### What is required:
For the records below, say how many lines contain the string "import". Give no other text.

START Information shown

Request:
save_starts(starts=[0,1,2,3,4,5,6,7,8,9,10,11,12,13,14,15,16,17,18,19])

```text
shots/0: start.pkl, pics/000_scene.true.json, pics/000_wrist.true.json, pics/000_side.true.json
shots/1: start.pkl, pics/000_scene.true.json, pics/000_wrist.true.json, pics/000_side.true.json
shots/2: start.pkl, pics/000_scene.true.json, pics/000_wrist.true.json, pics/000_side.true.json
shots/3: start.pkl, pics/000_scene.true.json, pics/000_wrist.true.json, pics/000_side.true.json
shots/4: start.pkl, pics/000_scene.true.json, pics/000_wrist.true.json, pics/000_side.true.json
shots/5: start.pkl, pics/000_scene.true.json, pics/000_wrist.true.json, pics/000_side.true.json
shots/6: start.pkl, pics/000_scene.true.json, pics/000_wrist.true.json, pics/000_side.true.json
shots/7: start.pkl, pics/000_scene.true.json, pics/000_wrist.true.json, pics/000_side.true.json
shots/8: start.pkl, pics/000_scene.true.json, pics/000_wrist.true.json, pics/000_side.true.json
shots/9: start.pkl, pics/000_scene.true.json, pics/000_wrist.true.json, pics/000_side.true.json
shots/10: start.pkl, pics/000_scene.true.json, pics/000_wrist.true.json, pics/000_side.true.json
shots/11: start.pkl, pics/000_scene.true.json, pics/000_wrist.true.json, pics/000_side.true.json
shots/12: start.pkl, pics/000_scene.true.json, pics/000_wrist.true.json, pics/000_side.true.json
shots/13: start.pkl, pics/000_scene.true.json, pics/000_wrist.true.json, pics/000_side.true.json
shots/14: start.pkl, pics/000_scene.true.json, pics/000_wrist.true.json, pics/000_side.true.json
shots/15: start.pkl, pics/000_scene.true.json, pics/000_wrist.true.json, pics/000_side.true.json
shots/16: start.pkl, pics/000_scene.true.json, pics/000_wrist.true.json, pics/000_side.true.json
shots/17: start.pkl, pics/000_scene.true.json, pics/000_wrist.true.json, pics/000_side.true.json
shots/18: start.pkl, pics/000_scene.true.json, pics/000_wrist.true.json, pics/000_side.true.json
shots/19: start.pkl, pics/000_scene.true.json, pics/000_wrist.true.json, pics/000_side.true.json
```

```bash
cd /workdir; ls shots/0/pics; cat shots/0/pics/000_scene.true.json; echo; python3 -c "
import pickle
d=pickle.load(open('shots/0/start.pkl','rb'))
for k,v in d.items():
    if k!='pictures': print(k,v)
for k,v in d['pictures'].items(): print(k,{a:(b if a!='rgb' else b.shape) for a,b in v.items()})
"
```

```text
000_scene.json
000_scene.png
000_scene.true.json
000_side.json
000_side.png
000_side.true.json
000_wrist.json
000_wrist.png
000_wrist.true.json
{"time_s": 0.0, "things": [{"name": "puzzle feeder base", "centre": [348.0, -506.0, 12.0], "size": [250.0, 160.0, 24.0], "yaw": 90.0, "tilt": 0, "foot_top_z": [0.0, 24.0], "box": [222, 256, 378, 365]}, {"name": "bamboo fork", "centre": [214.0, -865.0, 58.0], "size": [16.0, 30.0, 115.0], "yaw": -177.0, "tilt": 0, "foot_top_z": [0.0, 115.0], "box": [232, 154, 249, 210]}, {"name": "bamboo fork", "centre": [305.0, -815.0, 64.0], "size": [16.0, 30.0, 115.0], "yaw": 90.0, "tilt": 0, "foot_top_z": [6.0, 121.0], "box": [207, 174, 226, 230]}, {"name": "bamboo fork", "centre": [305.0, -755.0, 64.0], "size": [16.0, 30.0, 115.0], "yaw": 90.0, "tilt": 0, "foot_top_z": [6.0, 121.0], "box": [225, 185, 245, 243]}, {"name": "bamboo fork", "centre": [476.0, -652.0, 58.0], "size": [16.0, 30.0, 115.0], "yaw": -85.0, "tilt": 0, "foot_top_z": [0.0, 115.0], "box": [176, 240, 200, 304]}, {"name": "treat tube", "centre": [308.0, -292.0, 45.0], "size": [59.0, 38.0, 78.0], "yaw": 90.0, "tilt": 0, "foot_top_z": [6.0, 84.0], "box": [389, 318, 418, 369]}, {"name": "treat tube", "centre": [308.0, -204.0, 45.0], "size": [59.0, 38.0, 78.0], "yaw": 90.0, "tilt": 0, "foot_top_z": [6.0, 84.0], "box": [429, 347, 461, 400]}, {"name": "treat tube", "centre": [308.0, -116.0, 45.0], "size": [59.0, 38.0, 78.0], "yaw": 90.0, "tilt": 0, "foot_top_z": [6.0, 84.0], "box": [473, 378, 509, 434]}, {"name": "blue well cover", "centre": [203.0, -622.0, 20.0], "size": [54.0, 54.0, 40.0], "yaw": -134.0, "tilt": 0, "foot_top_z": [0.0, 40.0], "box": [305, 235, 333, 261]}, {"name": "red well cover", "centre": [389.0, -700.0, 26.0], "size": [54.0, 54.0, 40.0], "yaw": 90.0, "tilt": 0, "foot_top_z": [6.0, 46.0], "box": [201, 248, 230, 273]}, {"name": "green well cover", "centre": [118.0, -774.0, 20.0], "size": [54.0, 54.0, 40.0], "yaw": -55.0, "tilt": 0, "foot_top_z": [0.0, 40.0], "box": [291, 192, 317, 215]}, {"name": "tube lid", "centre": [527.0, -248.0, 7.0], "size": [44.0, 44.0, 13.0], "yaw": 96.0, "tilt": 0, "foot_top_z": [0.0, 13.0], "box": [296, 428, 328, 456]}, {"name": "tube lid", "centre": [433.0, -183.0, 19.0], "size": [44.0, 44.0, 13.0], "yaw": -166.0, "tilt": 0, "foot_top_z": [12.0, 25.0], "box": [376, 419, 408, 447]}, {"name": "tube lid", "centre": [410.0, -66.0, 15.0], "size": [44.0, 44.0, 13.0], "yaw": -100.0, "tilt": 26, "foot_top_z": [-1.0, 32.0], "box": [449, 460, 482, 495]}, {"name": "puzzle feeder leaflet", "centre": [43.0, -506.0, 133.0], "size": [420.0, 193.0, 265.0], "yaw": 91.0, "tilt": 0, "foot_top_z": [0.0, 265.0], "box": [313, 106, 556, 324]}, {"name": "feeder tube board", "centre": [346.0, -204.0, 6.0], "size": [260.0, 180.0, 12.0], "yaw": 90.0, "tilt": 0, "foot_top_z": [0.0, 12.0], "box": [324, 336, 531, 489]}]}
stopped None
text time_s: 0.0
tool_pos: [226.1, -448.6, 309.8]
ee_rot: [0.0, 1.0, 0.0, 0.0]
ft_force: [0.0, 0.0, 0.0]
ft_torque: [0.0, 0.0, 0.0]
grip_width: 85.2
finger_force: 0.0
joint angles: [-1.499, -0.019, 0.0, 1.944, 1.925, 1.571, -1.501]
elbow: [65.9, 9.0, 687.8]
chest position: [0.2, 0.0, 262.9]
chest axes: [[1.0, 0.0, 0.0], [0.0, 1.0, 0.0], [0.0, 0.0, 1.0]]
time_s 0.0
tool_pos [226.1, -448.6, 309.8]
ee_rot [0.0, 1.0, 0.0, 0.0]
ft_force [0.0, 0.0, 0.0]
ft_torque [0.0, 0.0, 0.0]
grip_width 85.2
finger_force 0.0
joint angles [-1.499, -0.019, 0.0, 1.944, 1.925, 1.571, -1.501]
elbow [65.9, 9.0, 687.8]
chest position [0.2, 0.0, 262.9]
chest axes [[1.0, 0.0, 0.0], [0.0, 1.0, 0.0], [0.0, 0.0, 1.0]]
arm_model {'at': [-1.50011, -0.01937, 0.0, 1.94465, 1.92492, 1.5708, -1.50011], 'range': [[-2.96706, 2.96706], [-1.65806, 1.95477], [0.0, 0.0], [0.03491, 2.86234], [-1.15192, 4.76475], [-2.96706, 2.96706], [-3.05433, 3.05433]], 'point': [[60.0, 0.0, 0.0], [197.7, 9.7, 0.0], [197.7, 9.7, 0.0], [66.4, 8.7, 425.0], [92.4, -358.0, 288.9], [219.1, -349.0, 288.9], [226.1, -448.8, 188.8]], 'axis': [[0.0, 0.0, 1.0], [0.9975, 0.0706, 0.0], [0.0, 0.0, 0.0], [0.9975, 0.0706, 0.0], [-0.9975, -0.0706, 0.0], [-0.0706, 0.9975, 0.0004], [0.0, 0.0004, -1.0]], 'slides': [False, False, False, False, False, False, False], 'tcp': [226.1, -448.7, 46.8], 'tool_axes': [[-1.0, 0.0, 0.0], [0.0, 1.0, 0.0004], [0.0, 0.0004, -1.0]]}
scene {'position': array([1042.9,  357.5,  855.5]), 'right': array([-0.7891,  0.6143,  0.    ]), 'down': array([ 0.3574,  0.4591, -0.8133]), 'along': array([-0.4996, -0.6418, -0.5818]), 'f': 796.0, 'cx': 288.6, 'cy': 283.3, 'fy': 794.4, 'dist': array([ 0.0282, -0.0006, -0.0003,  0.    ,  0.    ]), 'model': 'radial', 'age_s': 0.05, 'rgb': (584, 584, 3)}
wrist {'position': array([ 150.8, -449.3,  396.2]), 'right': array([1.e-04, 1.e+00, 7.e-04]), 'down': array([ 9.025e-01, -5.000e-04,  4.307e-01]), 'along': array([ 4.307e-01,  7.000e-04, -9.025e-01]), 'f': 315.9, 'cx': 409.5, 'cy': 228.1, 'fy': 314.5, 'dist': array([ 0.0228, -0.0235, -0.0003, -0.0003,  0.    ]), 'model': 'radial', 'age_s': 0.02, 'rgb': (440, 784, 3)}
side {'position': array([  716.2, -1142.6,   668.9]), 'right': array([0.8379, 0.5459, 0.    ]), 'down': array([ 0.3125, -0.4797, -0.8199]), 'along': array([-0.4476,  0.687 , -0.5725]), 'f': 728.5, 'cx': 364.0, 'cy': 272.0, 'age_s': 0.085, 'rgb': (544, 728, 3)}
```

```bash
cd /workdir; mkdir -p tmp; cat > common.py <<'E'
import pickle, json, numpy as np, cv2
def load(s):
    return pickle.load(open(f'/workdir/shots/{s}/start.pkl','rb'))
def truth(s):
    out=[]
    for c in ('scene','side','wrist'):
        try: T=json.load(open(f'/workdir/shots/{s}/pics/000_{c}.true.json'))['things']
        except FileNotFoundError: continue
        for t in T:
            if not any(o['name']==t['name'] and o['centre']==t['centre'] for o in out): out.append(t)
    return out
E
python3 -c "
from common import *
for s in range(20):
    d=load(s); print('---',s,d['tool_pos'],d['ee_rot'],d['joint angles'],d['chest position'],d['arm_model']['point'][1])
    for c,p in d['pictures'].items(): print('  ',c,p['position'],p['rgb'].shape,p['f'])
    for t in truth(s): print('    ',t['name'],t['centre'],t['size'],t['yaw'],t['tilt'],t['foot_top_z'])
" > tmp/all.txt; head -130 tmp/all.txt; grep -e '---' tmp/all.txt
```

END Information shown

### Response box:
3